L’exploitation minière des fonds marins à la recherche de métaux précieux pourrait avoir des répercussions dangereuses sur les réseaux trophiques océaniques.
Un minuscule plancton flottant, la base du réseau alimentaire, peut accidentellement ingérer des particules de sédiments soulevées par les opérations minières en haute mer, renonçant ainsi à des aliments plus nutritifs de taille similaire, rapportent des chercheurs le 6 novembre. Communications naturelles. Cela pourrait déclencher une cascade de famine ascendante, même jusqu’aux grands prédateurs marins, selon l’équipe.
Les chercheurs craignent depuis longtemps que l’exploitation minière des fonds marins puisse causer des dommages irréparables aux écosystèmes des grands fonds. Les équipements qui grattent le fond marin à quelque 4 000 mètres de profondeur peuvent perturber les fragiles communautés microbiennes présentes dans les sédiments pendant des décennies. Cela peut également soulever des panaches de sédiments qui peuvent obstruer les systèmes de filtration des créatures vivant au fond.
Mais les profondeurs moins profondes sont également menacées : l’exploitation minière des fonds marins peut libérer des panaches de sédiments dans l’eau à environ 1 500 mètres. La nouvelle étude suggère que ces panaches pourraient être mortels pour le plancton.
En 2021 et 2022, l'océanographe Michael Dowd de l'Université d'Hawaï à Mānoa à Honolulu et ses collègues se sont rendus dans la zone Clarion-Clipperton dans l'océan Pacifique. Là-bas, le fond marin est jonché de nodules polymétalliques, des morceaux de roche enrichis en métaux comme le cobalt, le manganèse et le cuivre, précieux pour l'électronique.

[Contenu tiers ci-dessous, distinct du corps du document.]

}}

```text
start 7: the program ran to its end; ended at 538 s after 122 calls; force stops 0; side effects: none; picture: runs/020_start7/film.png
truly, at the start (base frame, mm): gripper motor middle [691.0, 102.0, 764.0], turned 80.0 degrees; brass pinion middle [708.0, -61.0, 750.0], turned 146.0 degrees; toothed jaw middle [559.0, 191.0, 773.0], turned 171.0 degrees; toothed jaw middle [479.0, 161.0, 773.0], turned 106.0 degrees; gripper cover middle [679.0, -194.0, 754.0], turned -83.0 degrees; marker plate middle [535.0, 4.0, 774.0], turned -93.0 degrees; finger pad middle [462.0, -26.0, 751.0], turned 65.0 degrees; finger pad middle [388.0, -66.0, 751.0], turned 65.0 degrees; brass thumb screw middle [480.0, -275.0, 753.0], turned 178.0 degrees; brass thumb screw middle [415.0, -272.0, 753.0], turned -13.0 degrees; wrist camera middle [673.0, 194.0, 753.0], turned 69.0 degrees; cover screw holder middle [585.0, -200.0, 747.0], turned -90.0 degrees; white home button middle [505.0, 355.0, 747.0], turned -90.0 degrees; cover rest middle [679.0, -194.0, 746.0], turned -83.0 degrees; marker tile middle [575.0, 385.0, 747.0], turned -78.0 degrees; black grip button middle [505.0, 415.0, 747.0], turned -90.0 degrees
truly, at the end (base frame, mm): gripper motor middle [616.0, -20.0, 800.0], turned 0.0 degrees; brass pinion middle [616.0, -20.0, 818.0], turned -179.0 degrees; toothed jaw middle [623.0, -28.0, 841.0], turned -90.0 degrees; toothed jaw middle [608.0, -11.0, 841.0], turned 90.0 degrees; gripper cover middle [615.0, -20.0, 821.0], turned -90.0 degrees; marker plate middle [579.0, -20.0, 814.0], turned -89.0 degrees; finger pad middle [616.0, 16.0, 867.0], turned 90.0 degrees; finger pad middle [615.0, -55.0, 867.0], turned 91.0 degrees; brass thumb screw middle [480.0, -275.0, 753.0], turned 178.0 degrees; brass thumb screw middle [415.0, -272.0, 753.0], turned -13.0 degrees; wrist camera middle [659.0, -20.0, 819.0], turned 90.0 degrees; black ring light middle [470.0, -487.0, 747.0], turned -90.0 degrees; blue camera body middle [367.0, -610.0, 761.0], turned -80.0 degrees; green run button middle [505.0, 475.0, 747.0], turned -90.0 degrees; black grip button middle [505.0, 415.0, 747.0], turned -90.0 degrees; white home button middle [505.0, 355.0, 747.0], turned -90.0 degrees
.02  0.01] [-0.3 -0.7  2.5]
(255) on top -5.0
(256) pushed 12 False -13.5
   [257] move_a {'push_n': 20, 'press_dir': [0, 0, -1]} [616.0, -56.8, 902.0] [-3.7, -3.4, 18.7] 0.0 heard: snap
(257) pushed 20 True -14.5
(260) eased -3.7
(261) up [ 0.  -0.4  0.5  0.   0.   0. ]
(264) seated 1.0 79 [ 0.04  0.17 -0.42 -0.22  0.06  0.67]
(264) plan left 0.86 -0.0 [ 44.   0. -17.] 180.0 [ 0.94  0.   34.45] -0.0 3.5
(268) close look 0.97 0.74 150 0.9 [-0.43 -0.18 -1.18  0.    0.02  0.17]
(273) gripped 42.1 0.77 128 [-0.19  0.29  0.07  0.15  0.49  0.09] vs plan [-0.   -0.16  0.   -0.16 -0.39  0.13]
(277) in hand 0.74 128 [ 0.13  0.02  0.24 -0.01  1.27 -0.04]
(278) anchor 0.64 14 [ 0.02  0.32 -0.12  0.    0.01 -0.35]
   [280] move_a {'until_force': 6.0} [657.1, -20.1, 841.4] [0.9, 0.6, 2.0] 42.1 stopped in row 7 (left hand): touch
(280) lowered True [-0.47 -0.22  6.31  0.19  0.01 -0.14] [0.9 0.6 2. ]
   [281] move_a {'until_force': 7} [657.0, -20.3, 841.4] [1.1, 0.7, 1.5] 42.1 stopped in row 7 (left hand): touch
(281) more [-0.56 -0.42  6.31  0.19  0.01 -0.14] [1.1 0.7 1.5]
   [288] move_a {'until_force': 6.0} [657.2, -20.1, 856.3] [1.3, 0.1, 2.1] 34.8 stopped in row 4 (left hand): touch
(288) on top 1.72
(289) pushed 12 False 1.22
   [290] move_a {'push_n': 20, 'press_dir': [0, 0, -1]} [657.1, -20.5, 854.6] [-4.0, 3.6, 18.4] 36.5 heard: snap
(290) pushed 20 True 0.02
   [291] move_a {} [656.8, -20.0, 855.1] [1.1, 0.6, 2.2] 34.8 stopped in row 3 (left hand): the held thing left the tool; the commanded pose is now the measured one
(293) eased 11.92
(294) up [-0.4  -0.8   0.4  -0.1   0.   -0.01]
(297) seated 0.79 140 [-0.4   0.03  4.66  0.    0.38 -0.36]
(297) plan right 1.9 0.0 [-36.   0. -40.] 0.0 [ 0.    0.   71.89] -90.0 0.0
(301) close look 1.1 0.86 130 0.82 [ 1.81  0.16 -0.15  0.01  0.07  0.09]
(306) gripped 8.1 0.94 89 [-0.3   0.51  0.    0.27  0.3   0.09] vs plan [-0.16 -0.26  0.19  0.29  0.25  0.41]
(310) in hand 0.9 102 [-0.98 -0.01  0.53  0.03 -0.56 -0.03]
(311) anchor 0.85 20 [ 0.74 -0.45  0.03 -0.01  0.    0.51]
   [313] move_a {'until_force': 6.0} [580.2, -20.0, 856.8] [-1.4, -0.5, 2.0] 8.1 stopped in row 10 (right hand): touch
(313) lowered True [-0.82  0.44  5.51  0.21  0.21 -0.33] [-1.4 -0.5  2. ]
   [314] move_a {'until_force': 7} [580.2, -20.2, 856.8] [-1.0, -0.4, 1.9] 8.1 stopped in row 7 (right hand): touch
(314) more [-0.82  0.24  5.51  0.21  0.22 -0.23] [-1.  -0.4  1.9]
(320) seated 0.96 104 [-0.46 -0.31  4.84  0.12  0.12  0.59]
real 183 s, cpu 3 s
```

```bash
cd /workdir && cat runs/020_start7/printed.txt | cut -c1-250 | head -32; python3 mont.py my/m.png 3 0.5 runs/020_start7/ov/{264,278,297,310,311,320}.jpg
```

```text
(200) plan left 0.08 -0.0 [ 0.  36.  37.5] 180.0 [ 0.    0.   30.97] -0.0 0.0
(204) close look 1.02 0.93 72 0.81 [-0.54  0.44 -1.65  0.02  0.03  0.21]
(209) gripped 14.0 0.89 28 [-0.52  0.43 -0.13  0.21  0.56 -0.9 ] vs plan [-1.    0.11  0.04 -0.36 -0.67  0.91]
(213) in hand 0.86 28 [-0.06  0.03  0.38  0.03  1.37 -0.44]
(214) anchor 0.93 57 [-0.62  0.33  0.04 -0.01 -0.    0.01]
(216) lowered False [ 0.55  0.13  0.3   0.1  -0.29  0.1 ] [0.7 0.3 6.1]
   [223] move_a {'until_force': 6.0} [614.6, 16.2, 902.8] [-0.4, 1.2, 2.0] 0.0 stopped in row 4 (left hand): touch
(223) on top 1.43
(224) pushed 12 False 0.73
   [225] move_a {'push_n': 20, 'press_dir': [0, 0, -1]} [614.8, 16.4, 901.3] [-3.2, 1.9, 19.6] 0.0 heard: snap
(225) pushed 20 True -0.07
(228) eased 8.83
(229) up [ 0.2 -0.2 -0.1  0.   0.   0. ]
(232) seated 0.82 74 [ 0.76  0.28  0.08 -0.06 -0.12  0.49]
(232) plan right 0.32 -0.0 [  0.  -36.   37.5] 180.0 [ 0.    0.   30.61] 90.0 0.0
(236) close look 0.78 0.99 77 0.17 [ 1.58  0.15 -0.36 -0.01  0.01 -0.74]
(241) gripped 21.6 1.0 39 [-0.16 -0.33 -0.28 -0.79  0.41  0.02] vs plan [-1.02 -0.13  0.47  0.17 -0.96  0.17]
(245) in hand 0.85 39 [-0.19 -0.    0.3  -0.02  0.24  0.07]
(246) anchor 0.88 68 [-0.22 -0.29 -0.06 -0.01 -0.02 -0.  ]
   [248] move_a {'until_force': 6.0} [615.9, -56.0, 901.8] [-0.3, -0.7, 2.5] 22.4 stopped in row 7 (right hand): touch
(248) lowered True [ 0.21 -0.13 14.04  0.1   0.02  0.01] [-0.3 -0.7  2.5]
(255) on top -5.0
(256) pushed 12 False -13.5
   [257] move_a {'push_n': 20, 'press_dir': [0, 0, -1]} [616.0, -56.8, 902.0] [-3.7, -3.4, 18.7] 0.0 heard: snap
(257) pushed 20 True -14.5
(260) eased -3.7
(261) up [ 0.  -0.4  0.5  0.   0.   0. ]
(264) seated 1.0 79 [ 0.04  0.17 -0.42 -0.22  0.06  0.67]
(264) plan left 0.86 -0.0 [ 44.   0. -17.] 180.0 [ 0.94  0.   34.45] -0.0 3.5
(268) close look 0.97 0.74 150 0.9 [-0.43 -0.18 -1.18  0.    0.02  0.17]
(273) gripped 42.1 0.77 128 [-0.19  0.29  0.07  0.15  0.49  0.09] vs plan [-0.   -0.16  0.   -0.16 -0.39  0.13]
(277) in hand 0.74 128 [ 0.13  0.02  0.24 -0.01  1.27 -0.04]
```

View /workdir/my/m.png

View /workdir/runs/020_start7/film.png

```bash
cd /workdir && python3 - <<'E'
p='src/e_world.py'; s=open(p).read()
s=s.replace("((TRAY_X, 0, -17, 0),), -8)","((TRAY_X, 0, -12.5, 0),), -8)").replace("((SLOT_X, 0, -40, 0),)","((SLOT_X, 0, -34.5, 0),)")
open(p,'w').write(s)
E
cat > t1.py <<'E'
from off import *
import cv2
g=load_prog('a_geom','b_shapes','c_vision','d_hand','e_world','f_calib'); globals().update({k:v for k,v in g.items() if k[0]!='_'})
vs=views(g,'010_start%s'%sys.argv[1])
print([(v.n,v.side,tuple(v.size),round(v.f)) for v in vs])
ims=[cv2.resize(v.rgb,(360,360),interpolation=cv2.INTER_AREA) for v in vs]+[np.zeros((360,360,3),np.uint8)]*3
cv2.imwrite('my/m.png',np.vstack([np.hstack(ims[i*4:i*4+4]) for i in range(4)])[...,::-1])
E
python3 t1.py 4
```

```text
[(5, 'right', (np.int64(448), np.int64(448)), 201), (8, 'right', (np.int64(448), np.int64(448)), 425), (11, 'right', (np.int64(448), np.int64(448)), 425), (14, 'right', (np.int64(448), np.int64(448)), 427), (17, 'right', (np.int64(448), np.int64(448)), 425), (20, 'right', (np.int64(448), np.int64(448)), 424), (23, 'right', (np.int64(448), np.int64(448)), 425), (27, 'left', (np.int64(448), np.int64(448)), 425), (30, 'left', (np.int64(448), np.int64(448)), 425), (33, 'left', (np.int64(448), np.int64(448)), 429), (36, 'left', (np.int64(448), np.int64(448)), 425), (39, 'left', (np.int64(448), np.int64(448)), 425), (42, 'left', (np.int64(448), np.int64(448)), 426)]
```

Lors de leurs deux premiers voyages, l’équipe a collecté du plancton et des particules à l’aide de filets géants déployés à des profondeurs comprises entre 800 et 1 500 mètres. Ils ont analysé les échantillons pour déterminer la taille des particules et la composition chimique, en particulier les acides aminés du plancton et des particules. En comparant les formes chimiques, ou isotopes, de l'azote et du carbone dans ces acides aminés, l'équipe a déterminé que le plancton préfère consommer des particules d'environ 6 micromètres de large.
Le troisième voyage de l'équipe s'est déroulé parallèlement à une opération pilote d'exploitation minière en haute mer menée par la société canadienne Metals Company. Cette fois, les chercheurs ont collecté des échantillons de particules provenant d’un panache de sédiments créé par les activités minières. Les analyses de ces particules ont révélé un fait inquiétant : elles étaient de taille similaire, mais beaucoup moins nutritives, que la nourriture que consomme habituellement de nombreux planctons.
« [The plume particles] « Ils étaient essentiellement de la malbouffe », explique Brian Popp, co-auteur de l'étude, biogéochimiste à l'Université d'Hawaï à Mānoa. « Ils avaient une teneur en protéines très, très faible. »
Cela suggère un scénario dangereux, selon l'équipe, si les opérations minières en haute mer commençaient sérieusement : si de plus en plus de plancton est exposé et consomme ces particules pauvres en nutriments, ils pourraient mourir de faim. Et en retour, les créatures qui s’en nourrissent en souffriraient également.